Леголасу не хочется королём становиться: ему говорили, что корона сгубила его отца; говорили, что корона убила их семью; говорили, что корона сведёт его с ума. Ему ли говорили? Да, будто бы да, пусть и не думали, что он услышит.

Он проводил дни, забравшись на подоконник и вырисовывая пальцами узоры на стекле; он смотрел, искал, не смея ни на мгновение взора оторвать, боясь пропустить, не заметить отцовского возвращения.

Позже ему сказали, что многие умерли тогда, сказали, что огромны, ужасны были потери; Леголас же, стоя на коленях и голову склонив, признать вынужден, что ни на единую долю секунды ни тогда, ни столетиями позже, не задумался о том, цепляясь за одну только страшную, когтистую мысль о том, что было бы, не вернись его ada.

Но его король, разумеется, вернулся. Нашёл ли причину, того достойную, отыскал ли верный путь, иль, напротив, искривлённый и планам противоречащий – не узнать. Леголас, задремавший от усталости, разбужен был суетливыми горничными, плачущими, улыбающимися и тихими, в чьих словах и движениях неведомым образом для себя успел разобрать, что королём, хвала Эру, не станет сегодня. Однако, вместе с тем он будто бы и сыном быть перестал.

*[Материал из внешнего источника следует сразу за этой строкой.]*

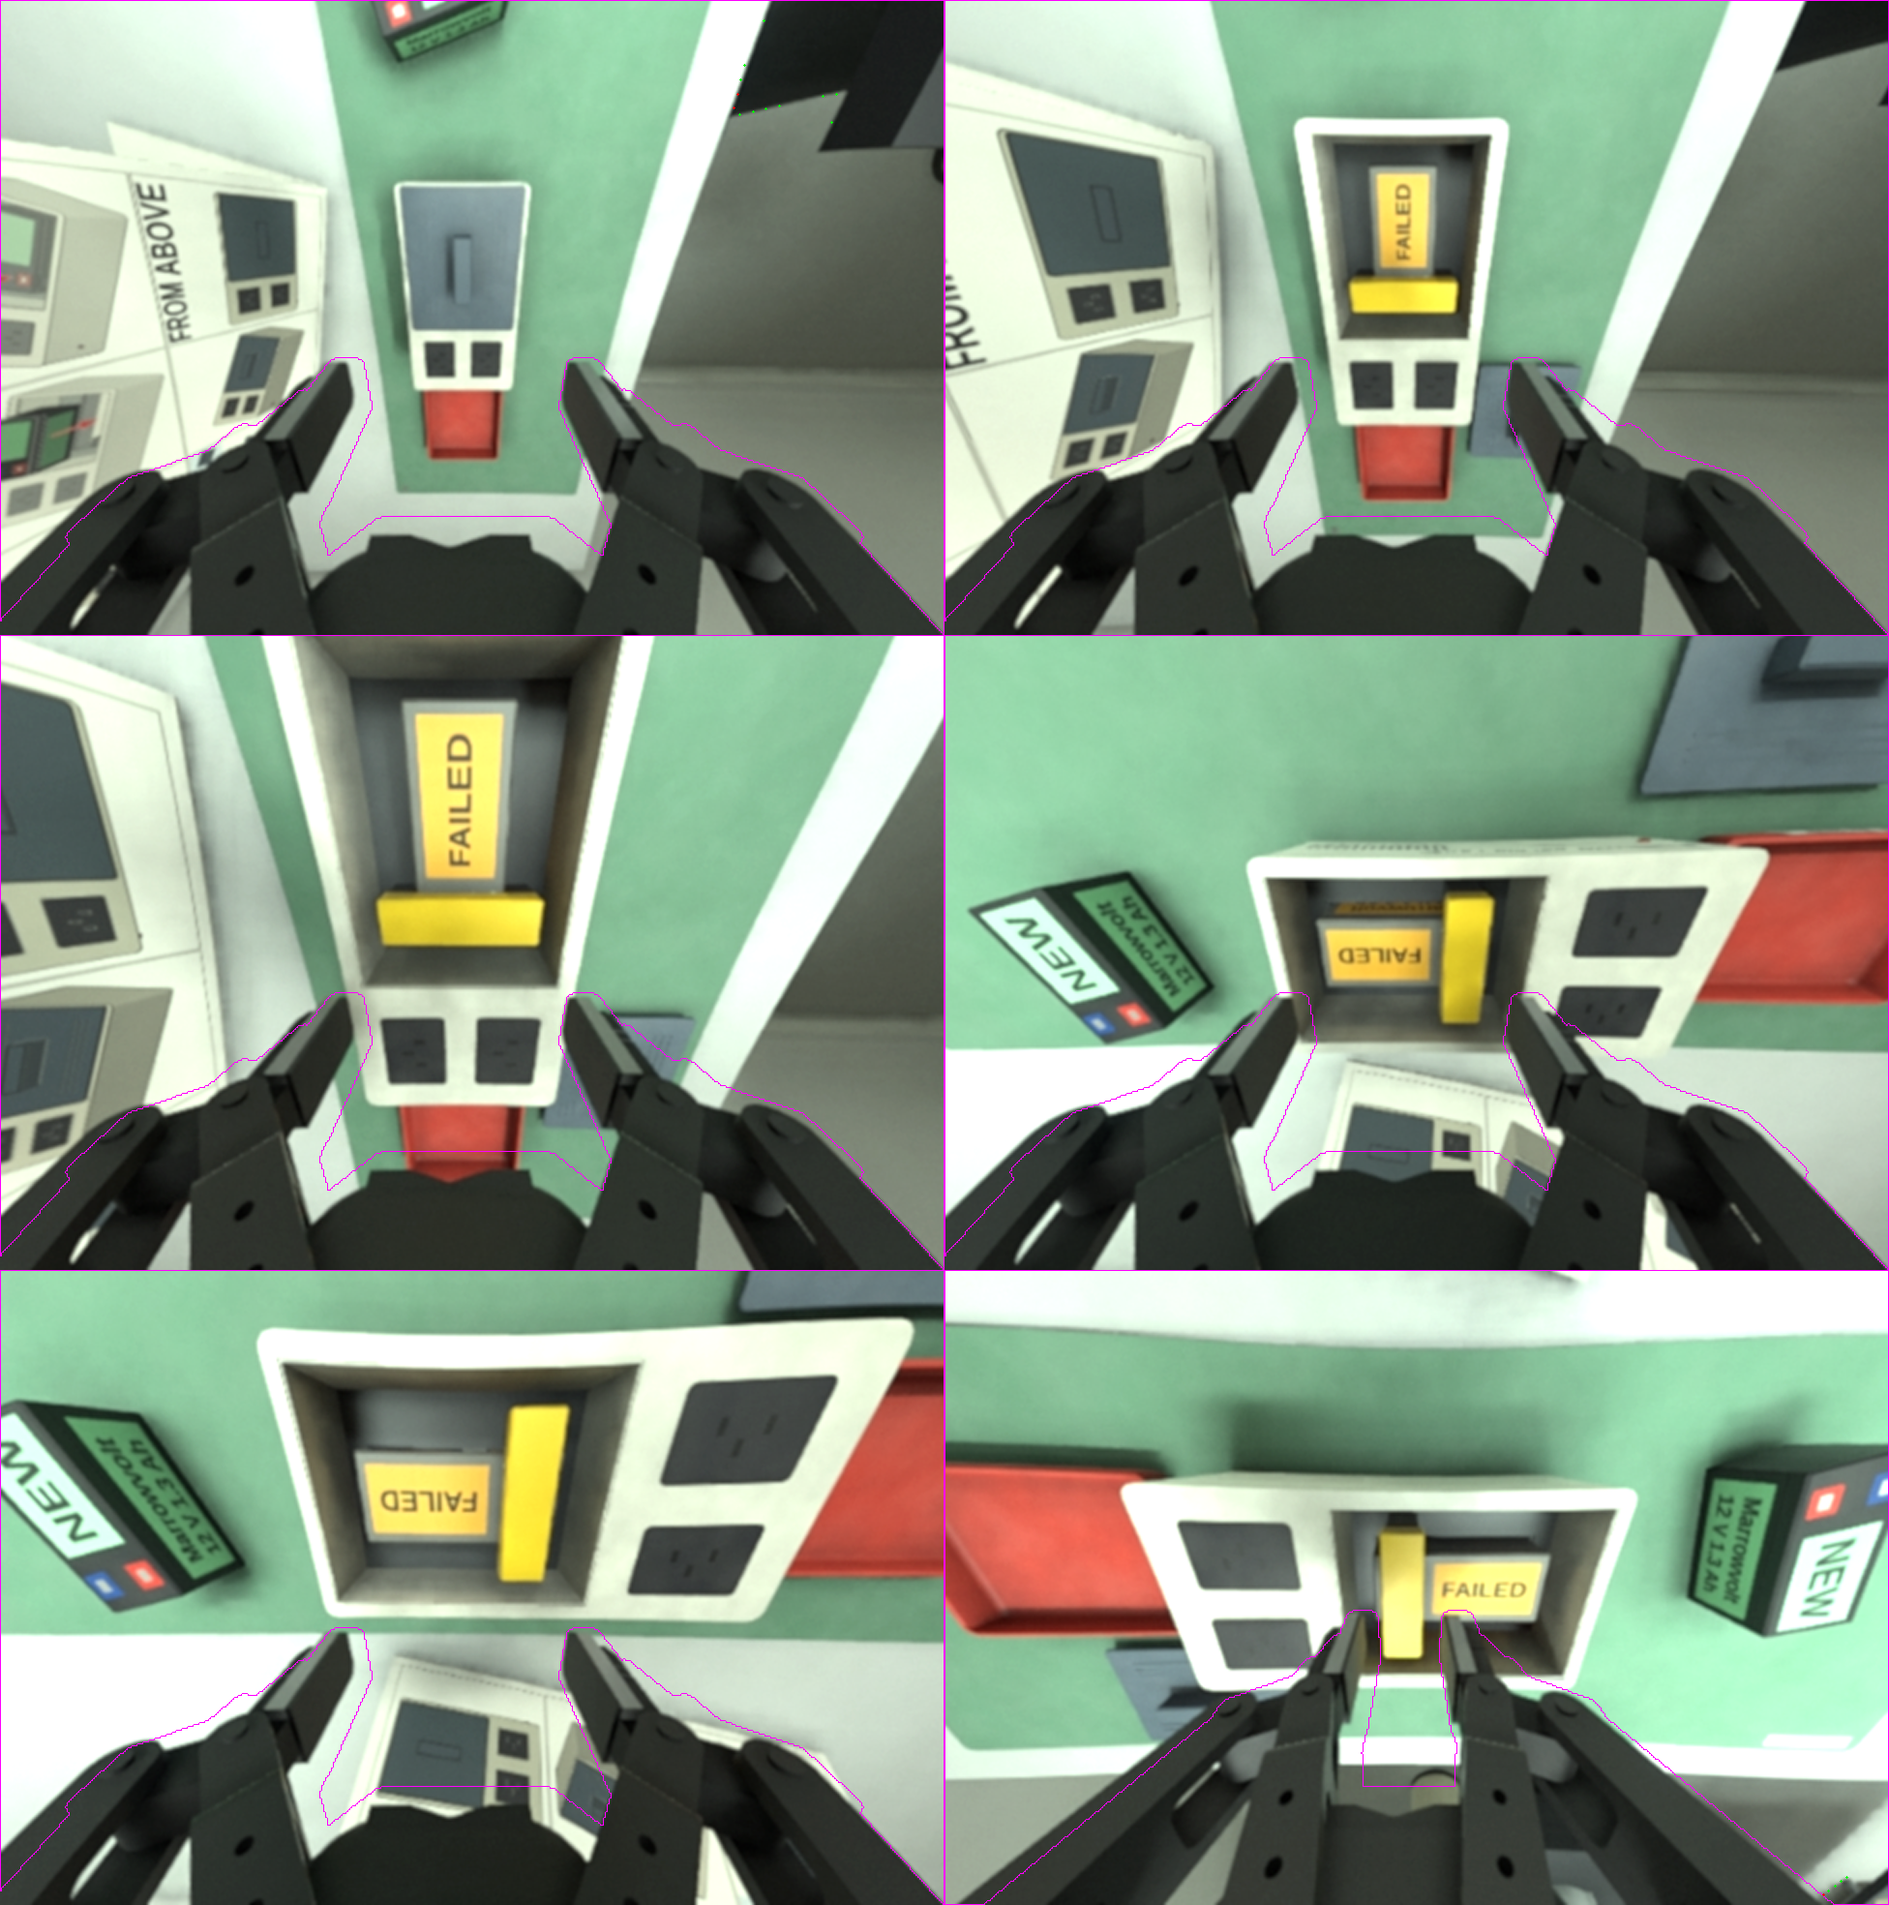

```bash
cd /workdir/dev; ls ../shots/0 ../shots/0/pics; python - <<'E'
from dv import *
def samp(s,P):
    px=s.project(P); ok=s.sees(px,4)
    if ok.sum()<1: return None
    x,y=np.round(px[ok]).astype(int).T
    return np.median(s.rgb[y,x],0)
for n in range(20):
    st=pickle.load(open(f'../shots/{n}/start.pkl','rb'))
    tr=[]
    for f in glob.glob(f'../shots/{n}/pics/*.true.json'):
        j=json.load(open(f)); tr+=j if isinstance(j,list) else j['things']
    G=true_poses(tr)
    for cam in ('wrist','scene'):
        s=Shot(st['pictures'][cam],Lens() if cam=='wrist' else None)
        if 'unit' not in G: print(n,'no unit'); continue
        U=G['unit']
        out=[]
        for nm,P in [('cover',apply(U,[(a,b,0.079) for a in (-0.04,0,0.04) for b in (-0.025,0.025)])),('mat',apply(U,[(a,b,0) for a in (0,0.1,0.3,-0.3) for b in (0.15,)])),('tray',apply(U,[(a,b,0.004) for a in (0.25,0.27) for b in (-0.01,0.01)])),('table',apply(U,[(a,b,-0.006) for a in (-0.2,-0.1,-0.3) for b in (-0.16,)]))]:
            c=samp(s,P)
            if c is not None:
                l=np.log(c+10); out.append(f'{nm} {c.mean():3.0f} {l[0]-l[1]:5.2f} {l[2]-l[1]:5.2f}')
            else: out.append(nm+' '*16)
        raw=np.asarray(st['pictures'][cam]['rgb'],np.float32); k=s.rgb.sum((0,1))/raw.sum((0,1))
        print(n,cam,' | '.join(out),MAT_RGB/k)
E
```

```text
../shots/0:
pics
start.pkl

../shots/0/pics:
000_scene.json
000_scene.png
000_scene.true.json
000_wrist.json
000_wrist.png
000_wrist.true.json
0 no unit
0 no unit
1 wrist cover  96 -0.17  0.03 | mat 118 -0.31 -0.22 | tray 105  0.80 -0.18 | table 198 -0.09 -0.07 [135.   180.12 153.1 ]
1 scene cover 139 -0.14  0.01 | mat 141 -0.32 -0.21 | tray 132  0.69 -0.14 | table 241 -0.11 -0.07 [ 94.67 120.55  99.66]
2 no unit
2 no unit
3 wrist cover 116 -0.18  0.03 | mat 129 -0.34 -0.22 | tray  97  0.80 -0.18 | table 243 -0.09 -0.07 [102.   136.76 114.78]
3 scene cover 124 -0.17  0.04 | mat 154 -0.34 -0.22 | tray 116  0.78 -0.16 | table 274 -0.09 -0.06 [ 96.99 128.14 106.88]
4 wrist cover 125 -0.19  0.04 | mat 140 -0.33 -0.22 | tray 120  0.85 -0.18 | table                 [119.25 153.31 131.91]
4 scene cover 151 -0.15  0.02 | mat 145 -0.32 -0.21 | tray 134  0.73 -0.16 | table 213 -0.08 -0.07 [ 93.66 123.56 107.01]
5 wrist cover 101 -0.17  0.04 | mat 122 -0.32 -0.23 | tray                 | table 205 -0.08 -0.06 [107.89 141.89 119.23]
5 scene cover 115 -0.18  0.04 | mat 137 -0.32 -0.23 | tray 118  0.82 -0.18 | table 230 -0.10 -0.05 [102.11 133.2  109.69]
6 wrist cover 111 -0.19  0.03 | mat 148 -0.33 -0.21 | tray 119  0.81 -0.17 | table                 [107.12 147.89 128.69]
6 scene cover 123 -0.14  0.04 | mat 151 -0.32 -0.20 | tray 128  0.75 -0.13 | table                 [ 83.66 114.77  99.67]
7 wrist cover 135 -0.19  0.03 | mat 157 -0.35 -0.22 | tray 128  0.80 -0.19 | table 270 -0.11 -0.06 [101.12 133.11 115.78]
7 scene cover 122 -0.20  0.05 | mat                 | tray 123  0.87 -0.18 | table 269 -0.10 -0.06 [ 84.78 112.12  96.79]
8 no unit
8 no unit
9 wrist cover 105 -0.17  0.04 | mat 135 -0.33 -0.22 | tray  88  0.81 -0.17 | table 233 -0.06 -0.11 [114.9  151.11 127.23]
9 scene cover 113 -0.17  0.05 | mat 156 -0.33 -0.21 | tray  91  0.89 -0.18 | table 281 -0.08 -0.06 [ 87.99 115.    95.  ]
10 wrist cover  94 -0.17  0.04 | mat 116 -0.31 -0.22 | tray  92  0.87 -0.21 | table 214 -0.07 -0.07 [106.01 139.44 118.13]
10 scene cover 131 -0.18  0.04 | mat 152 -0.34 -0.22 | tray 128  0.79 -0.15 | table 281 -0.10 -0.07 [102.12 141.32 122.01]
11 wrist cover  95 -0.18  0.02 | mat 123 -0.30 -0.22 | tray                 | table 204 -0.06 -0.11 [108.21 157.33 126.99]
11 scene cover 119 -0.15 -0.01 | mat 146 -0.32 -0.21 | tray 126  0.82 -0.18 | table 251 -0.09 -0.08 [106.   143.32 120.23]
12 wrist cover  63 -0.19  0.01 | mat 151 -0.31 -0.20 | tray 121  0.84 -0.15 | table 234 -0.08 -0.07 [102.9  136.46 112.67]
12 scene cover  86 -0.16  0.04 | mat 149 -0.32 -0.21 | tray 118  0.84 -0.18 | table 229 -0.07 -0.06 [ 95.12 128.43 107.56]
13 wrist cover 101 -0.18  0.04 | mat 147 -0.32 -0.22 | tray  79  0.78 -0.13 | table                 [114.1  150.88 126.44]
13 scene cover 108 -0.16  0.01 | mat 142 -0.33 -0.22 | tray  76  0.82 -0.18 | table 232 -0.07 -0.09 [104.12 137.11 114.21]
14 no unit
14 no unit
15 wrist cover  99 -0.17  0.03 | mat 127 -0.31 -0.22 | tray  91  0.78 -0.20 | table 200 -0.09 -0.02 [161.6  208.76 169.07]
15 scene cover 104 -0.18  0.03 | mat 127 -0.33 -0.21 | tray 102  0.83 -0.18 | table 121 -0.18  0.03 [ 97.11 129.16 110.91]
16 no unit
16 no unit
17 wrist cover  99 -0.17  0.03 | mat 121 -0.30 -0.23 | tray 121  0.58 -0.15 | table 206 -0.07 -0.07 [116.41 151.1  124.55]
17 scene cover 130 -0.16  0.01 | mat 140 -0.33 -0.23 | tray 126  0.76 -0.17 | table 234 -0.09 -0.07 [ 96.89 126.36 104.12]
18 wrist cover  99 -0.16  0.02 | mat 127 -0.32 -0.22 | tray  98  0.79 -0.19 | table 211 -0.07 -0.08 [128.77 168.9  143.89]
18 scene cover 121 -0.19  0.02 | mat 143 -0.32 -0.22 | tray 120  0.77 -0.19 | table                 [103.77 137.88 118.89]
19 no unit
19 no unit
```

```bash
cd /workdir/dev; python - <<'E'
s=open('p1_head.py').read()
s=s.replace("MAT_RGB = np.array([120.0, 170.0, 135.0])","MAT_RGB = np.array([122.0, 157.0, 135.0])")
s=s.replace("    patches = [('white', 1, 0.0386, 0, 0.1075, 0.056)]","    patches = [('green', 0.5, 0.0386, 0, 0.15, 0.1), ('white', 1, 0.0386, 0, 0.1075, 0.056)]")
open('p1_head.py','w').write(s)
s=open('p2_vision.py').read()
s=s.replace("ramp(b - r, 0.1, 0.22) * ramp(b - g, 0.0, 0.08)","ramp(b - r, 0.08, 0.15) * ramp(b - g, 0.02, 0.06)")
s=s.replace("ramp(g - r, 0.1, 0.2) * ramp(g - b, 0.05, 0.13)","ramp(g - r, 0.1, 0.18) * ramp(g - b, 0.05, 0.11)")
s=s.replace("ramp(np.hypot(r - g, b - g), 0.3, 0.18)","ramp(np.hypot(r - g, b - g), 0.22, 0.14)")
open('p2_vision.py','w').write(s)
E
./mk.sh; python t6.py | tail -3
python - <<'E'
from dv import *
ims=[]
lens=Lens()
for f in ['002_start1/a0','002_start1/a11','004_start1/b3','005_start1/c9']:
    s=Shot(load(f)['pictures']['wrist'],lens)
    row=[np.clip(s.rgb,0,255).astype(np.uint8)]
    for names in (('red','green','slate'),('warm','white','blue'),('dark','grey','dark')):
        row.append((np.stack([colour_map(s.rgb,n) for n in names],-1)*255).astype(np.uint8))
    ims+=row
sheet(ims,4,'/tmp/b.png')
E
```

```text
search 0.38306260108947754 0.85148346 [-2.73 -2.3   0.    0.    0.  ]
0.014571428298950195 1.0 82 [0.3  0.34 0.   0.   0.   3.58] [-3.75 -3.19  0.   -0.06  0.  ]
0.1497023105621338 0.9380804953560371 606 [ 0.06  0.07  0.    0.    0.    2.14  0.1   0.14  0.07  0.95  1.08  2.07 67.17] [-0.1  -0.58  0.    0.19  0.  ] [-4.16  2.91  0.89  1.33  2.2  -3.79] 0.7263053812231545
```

Леголас умеет слышать Лес; он умеет почувствовать, когда отец желает его присутствия рядом.

Он тайком выбрался из дворца серебряной, жёлто щурящейся ночью, когда уж рассвет занимался, и просто, не по-королевски, побежал, опьянённый призывным шёпотом деревьев, что кричали, лапы к нему тянули, зовя и направляя. Его отец, не допуская и мысли о его пребывании подле, нуждался в нём.

Леголас знал, чем является для короля. Изредка – сыном, чуть чаще – наследником, всегда – успокоением, что в куда большей мере являлось напоминанием или отражением кого-то, от чьей жизни теперь осталась лишь жалкая тень.

У отца руки горячие, липкие, отчаяния и гнева полные, а глаза чудные, дикие и тёмные, словно и чужие вовсе, вырванные из глазниц куклы из тонкого фарфора, и потехи ради, грубо вставленные в прорези старой атласной маски.

Его король стоял на коленях, голову опустив, и руки безжизненно свесив. Корона, будто брошенная в приступе ярости, потерянно лежала у его ног, изломанная и разбитая; воздух, пропитанный кровью, был тих и тяжел.

Леголас глядел, едва узнавая: светлые одежды его, белокурые волосы, мертвенно-белая кожа, были, словно чернилами проклятья гнилью расползающегося по телу, перепачканы в крови.